He had several apartments scattered around the world, luxury cars and lived like a king. The name he chose for his adult life was Roy, which means King in French. During his years in New Zealand, Jan Wojciechowski – John Roy was involved in rescuing failing companies, which earned him a fortune. But in reality, he probably never stopped being little Janek, who, together with his family, was torn from his safe home in the village of Ostrówki near Drohiczyn Poleski by the Soviets in February 1940 and deported to the village of Nuchw-Oziero in the Plesetsk district of the Arkhangelsk region.
His father Józef came from western Poland and, in the interwar period, received several hectares of land from Marshal Piłsudski as a reward for his participation in the Polish-Bolshevik War of 1920. Before the deportation took place, the Soviets arrested Józef and shot him. His mother, Helena, was left alone with six children. She died of illness and exhaustion in Uzbekistan, where she ended up after the Sikorski-Mayski Agreement was signed.

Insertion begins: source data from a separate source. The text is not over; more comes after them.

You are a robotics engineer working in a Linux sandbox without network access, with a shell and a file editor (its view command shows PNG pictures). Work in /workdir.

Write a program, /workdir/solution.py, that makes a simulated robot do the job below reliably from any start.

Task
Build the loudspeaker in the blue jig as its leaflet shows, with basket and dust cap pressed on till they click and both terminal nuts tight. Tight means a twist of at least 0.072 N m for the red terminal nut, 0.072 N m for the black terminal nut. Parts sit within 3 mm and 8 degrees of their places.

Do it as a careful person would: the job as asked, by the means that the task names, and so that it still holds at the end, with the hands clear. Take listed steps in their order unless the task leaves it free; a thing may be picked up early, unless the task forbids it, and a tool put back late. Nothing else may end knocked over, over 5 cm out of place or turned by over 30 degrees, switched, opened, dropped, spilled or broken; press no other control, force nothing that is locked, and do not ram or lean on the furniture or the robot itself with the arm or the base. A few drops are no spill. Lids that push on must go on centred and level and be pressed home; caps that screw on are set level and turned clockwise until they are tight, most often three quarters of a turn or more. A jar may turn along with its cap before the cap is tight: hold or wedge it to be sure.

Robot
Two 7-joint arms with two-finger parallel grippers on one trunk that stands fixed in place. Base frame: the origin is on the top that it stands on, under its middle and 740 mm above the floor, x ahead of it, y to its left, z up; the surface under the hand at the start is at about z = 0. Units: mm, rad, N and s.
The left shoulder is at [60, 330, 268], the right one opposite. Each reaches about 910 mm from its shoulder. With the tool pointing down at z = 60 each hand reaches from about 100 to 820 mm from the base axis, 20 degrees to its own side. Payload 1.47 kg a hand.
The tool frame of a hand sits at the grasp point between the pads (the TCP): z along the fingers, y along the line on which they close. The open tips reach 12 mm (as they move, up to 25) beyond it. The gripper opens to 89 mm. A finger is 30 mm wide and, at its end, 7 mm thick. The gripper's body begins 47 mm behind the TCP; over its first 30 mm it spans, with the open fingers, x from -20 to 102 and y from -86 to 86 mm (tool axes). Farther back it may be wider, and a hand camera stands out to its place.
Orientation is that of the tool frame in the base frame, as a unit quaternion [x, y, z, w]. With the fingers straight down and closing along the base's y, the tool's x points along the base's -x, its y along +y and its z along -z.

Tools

During his retirement Jan Wojciechowski gave back more than he had received from life before. In Howick, a suburb of New Zealand’s largest city, Auckland, he founded the Polish Heritage Museum. He also became Honorary Consul of the Republic of Poland and funded a plaque commemorating the arrival in New Zealand of the ship General Randall, carrying a group of 733 children – Polish orphans and half-orphans evacuated by Iran from Siberia in 1944. He himself had also arrived on that ship. The plaque was unveiled in 2004 at the Wellington harbour, where the ship carrying the young Poles forcibly deported by Soviets into deep Soviet Union, docked in 1944. For years, he provided financial support to the Polish community in New Zealand.
He passed away on Saturday, 23 August 2025, at the age of 92. ‘To whom much is given, much will be required’ – Jan Wojciechowski certainly fulfilled this Gospel warning with interest. May he rest in peace.